Le défi du vrai au cœur de l’artifice


« Chaplin 39 », un nom, une date et des liens qui se ramifient tissant une toile unissant le plus intime d’un homme à la grande Histoire. Ça commence avec une petite touffe de poils, une moustache, jusqu’à trouver des extensions imprévisibles au quatre coins du monde.

Chaplin écrit son nouvel opus « Le dictateur », plongé dans les affres de la création, on voit toute la variété de sa créativité, et ses doutes, sa recherche effrénée. Ici commence une double métamorphose : l’auteur (Charlie Chaplin) devient son personnage (Charlot) et l’acteur (Romain Arnaud-Kneisky) devient son personnage (Charlie- charlot). La transformation est saisissante, on y croit, on a atteint quelque chose d’authentique de ce monstre sacré. Certainement que l’écriture du texte et la mise en scène de Cliff Paillé y sont pour quelque chose, terreau de la révélation. Avec une grande subtilité et une force d’évocation qui font que rien ne râpe, ou nécessite un effort, le jeu se déploie avec une évidence qui efface la distance public – scène : on n’est pas au spectacle, voyeur distant, on est dans le bureau de Chaplin partageant son intimité et ses questionnements.

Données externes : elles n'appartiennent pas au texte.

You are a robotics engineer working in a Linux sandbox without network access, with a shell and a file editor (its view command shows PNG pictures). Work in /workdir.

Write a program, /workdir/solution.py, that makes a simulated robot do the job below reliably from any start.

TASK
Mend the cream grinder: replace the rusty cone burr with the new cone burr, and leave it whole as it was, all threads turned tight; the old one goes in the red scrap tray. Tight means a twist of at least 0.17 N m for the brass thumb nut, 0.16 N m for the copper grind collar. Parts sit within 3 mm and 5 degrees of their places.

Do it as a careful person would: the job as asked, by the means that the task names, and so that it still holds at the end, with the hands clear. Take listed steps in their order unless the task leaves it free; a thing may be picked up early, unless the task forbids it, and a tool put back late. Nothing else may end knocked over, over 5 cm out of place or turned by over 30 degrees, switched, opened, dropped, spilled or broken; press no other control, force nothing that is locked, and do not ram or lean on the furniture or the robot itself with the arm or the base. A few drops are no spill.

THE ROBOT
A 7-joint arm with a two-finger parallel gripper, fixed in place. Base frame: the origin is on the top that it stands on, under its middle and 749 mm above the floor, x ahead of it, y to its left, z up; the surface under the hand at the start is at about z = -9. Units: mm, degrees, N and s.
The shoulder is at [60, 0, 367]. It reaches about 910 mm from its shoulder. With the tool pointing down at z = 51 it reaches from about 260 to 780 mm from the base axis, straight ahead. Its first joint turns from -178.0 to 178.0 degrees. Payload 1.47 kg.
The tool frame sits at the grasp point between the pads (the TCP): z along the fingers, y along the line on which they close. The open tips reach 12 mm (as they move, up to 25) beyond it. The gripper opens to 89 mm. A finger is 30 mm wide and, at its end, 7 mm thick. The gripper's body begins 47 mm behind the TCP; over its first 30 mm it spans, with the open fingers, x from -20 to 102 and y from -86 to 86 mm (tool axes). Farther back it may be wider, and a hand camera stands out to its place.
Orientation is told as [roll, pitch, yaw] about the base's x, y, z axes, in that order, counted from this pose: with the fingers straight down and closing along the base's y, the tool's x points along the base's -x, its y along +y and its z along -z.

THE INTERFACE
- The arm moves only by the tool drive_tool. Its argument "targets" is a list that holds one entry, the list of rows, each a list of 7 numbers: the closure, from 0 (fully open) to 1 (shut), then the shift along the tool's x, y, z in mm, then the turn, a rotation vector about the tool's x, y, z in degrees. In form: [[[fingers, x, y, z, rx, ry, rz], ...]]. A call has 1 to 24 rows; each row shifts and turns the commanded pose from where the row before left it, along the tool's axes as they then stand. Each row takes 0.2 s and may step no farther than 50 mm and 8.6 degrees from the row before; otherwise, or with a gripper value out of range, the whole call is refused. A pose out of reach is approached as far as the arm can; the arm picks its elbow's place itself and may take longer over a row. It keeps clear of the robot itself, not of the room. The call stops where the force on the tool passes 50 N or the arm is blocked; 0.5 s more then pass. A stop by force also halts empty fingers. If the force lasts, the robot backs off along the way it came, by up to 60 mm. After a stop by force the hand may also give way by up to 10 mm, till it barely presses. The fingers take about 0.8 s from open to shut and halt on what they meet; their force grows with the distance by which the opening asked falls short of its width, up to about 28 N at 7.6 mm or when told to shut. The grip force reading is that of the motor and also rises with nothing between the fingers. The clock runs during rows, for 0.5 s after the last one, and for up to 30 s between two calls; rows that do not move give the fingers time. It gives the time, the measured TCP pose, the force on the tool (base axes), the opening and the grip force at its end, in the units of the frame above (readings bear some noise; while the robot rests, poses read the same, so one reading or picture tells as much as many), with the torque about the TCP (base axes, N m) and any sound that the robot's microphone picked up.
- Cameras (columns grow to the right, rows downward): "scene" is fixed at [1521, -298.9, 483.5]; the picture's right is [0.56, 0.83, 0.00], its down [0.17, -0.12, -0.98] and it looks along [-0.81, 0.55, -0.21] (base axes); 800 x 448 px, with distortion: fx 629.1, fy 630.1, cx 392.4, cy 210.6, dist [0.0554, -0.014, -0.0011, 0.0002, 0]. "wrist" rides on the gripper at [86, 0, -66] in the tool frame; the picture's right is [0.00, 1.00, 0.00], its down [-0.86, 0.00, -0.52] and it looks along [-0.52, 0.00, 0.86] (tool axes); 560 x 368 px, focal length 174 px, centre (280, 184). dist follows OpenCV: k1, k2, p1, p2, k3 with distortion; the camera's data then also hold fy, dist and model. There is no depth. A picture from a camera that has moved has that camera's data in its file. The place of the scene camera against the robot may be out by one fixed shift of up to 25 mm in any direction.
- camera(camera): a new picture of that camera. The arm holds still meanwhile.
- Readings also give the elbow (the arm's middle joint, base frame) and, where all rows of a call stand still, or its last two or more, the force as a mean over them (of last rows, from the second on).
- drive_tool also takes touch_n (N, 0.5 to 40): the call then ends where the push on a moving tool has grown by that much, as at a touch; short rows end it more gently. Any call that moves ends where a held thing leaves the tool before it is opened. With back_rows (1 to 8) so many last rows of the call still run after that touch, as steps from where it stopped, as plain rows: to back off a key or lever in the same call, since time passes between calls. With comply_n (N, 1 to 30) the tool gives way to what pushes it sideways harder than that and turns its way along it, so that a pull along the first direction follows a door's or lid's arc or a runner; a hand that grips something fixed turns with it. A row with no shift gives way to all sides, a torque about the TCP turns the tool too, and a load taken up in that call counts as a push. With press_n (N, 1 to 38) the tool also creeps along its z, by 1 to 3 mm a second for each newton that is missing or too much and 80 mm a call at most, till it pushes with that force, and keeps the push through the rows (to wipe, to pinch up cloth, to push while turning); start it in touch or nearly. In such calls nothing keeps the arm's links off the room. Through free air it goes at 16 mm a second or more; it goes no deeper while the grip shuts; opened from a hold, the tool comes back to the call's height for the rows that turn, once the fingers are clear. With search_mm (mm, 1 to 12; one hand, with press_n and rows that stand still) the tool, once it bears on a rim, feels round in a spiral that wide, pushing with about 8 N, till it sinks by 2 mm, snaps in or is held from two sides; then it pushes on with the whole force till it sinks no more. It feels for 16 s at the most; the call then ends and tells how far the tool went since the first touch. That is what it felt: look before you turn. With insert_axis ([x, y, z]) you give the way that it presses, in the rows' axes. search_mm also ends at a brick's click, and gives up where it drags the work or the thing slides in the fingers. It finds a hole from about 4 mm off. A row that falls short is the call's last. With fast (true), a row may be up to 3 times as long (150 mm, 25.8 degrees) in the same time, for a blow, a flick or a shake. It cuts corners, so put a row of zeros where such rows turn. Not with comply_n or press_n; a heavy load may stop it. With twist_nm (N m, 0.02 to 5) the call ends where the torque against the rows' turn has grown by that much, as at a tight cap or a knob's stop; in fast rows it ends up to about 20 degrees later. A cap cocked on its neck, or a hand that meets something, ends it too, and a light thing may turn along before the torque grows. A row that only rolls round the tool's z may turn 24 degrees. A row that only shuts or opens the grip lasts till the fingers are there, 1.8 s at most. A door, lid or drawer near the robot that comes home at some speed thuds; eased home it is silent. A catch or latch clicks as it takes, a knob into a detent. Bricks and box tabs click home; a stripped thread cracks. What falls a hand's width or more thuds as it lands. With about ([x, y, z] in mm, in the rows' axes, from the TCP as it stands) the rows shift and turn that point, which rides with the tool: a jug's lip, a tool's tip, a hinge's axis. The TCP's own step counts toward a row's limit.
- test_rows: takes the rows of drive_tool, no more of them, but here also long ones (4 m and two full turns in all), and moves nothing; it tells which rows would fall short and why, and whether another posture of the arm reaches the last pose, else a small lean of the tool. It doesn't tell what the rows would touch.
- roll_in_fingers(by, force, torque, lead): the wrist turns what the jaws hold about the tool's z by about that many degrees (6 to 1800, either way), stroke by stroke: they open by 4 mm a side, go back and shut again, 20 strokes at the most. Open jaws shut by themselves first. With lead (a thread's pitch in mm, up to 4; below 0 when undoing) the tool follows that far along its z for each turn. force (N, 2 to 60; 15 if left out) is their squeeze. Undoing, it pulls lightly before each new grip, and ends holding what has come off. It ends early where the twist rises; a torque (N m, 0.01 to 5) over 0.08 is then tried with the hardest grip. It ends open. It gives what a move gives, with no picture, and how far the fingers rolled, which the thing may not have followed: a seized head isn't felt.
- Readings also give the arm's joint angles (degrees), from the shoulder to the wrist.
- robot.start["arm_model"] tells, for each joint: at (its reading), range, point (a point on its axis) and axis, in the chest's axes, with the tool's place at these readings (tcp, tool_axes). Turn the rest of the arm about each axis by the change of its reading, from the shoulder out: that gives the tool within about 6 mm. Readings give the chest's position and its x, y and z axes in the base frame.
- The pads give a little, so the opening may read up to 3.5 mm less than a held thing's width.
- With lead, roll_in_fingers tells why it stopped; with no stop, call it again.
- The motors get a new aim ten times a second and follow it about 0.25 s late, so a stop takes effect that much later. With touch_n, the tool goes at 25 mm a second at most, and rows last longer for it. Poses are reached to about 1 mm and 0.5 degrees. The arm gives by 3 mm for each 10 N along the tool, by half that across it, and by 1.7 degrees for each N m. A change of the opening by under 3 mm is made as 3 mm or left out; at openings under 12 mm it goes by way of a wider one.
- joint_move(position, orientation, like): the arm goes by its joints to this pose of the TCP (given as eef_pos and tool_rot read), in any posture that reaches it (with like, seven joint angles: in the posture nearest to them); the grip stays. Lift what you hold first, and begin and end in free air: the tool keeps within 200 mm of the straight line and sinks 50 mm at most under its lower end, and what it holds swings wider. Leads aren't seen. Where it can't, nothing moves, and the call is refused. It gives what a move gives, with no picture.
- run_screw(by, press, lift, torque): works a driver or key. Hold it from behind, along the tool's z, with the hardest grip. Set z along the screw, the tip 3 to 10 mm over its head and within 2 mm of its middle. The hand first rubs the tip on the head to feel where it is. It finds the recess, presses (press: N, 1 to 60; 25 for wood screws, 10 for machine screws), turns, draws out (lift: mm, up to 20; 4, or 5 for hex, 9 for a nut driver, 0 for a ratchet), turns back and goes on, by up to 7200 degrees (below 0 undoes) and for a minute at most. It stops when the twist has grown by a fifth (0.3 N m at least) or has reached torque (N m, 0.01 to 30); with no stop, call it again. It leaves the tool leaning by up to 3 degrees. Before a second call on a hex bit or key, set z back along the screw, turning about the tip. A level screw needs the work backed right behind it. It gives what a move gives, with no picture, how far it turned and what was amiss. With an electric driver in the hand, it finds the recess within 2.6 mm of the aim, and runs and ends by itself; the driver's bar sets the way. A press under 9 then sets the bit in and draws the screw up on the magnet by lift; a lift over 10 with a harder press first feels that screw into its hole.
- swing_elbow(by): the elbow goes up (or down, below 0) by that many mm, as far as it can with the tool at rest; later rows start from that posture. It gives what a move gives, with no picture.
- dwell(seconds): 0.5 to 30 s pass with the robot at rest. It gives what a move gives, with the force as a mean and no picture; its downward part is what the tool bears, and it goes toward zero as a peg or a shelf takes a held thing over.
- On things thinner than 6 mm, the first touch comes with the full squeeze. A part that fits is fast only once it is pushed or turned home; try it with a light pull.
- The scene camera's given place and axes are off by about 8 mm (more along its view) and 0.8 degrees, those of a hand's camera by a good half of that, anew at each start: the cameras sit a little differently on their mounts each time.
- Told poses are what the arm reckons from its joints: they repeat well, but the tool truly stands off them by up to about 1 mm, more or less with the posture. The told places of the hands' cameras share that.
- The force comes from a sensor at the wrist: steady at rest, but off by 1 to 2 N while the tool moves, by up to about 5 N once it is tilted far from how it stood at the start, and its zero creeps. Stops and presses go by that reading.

Le monde part en vrille, Chaplin se veut réactif et engagé pour maintenir un sens et des valeurs.

La vie professionnelle de Chaplin est sur le fil du rasoir, son frère Sydney (Alexandre Cattez, au jeu solide et varié) le met en garde et veut le protéger.

La vie amoureuse de Chaplin traverse une crise et sa femme Paulette (Alice Serfati, vibrante et incandescente) vient lui rappeler un certain nombre de choses fondamentales sur la sincérité.

De l’ombre à la lumière, du faux au vrai, du mensonge à la sincérité, de la médiocrité à la sublimité, de la lâcheté au courage, du jeu à l’authenticité, cette œuvre nous fait parcourir les extrêmes de l’âme humaine, comme une nécessité absolue : c’est un passage indispensable et sans cesse renouvelé, pour atteindre le cœur des choses. On pourrait ramener, pour plus de facilité, chaque caractère au critère manichéen du méchant et du gentil, mais ces personnages nous conduisent bien plus loin en signifiant la complexité des choses, des émotions, des vies et la nécessité à chaque seconde d’affronter tous les terrains, les champs de mine, de nos existences explosées. Déflagration que l’histoire, et en particulier celle des années 30, va souligner, révéler, nous ne sommes jamais autant nous même que confrontés au destin des grandes choses. N’est-ce pas la mission de l’artiste de s’affronter au réel et au plus difficile, quitte à s’y perdre, à échapper à tout contrôle, et sortir blessé ou transfiguré, les deux à la fois, de cette expérience ?

Ce spectacle, avec son économie des moyens matériels, le décor minimaliste est extrêmement efficace, par le jeu puissant et nuancé des trois comédiens, expose une complexité du monde et de l’âme humaine qu’il nous est indispensable aujourd’hui de contempler, pour ne pas sombrer comme en 39 dans la facilité des caricatures.